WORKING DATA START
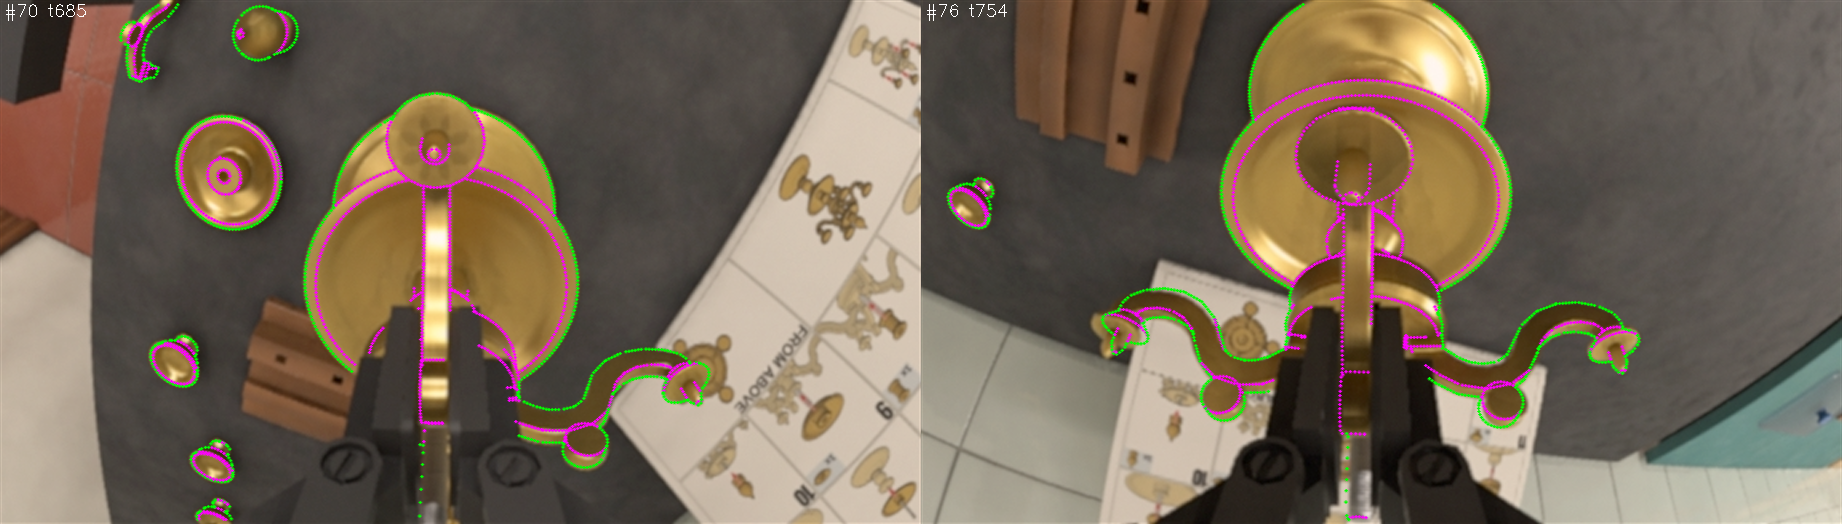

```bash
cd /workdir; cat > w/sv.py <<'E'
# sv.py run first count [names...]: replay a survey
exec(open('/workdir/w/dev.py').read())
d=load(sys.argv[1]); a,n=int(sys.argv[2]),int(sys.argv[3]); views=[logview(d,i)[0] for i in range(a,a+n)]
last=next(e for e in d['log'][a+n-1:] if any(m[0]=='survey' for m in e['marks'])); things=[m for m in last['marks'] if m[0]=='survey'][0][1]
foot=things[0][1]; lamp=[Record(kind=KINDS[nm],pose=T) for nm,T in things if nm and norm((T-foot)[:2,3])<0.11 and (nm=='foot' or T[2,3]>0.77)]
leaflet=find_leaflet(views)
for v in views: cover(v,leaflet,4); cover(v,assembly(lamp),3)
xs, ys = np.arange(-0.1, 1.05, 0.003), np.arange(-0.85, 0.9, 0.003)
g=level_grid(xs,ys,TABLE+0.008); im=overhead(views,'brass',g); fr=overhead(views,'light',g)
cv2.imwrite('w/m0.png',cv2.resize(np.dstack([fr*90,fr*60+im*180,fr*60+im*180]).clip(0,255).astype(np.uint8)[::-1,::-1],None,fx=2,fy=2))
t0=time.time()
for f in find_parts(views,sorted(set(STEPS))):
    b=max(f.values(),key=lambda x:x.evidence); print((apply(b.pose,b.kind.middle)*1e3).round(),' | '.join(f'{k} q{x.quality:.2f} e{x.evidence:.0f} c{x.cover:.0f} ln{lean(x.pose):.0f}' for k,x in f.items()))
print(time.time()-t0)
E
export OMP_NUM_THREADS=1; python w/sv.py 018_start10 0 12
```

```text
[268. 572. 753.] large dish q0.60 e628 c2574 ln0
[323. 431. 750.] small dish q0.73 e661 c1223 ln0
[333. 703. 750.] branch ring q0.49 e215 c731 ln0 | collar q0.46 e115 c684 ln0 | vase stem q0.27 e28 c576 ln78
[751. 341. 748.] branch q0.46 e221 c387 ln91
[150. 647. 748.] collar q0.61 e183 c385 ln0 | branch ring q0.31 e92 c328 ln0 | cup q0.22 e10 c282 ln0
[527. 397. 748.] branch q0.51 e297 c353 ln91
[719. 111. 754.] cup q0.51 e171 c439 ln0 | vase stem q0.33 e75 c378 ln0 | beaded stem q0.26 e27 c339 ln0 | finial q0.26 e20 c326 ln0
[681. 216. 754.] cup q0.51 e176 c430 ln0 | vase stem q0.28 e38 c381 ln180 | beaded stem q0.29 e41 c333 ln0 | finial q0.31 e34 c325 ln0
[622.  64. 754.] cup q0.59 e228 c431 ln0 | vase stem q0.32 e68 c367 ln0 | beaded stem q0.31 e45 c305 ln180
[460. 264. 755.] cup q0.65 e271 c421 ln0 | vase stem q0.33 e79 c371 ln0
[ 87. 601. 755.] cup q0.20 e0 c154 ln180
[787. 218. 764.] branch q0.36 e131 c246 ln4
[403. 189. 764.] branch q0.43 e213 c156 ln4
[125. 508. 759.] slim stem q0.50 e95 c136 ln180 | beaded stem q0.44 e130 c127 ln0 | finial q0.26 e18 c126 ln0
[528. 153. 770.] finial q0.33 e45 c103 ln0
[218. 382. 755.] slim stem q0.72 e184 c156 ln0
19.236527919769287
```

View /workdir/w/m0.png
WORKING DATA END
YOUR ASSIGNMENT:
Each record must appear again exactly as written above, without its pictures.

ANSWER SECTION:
```bash
cd /workdir; cat > w/sv.py <<'E'
# sv.py run first count [names...]: replay a survey
exec(open('/workdir/w/dev.py').read())
d=load(sys.argv[1]); a,n=int(sys.argv[2]),int(sys.argv[3]); views=[logview(d,i)[0] for i in range(a,a+n)]
last=next(e for e in d['log'][a+n-1:] if any(m[0]=='survey' for m in e['marks'])); things=[m for m in last['marks'] if m[0]=='survey'][0][1]
foot=things[0][1]; lamp=[Record(kind=KINDS[nm],pose=T) for nm,T in things if nm and norm((T-foot)[:2,3])<0.11 and (nm=='foot' or T[2,3]>0.77)]
leaflet=find_leaflet(views)
for v in views: cover(v,leaflet,4); cover(v,assembly(lamp),3)
xs, ys = np.arange(-0.1, 1.05, 0.003), np.arange(-0.85, 0.9, 0.003)
g=level_grid(xs,ys,TABLE+0.008); im=overhead(views,'brass',g); fr=overhead(views,'light',g)
cv2.imwrite('w/m0.png',cv2.resize(np.dstack([fr*90,fr*60+im*180,fr*60+im*180]).clip(0,255).astype(np.uint8)[::-1,::-1],None,fx=2,fy=2))
t0=time.time()
for f in find_parts(views,sorted(set(STEPS))):
    b=max(f.values(),key=lambda x:x.evidence); print((apply(b.pose,b.kind.middle)*1e3).round(),' | '.join(f'{k} q{x.quality:.2f} e{x.evidence:.0f} c{x.cover:.0f} ln{lean(x.pose):.0f}' for k,x in f.items()))
print(time.time()-t0)
E
export OMP_NUM_THREADS=1; python w/sv.py 018_start10 0 12
```

```text
[268. 572. 753.] large dish q0.60 e628 c2574 ln0
[323. 431. 750.] small dish q0.73 e661 c1223 ln0
[333. 703. 750.] branch ring q0.49 e215 c731 ln0 | collar q0.46 e115 c684 ln0 | vase stem q0.27 e28 c576 ln78
[751. 341. 748.] branch q0.46 e221 c387 ln91
[150. 647. 748.] collar q0.61 e183 c385 ln0 | branch ring q0.31 e92 c328 ln0 | cup q0.22 e10 c282 ln0
[527. 397. 748.] branch q0.51 e297 c353 ln91
[719. 111. 754.] cup q0.51 e171 c439 ln0 | vase stem q0.33 e75 c378 ln0 | beaded stem q0.26 e27 c339 ln0 | finial q0.26 e20 c326 ln0
[681. 216. 754.] cup q0.51 e176 c430 ln0 | vase stem q0.28 e38 c381 ln180 | beaded stem q0.29 e41 c333 ln0 | finial q0.31 e34 c325 ln0
[622.  64. 754.] cup q0.59 e228 c431 ln0 | vase stem q0.32 e68 c367 ln0 | beaded stem q0.31 e45 c305 ln180
[460. 264. 755.] cup q0.65 e271 c421 ln0 | vase stem q0.33 e79 c371 ln0
[ 87. 601. 755.] cup q0.20 e0 c154 ln180
[787. 218. 764.] branch q0.36 e131 c246 ln4
[403. 189. 764.] branch q0.43 e213 c156 ln4
[125. 508. 759.] slim stem q0.50 e95 c136 ln180 | beaded stem q0.44 e130 c127 ln0 | finial q0.26 e18 c126 ln0
[528. 153. 770.] finial q0.33 e45 c103 ln0
[218. 382. 755.] slim stem q0.72 e184 c156 ln0
19.236527919769287
```

View /workdir/w/m0.png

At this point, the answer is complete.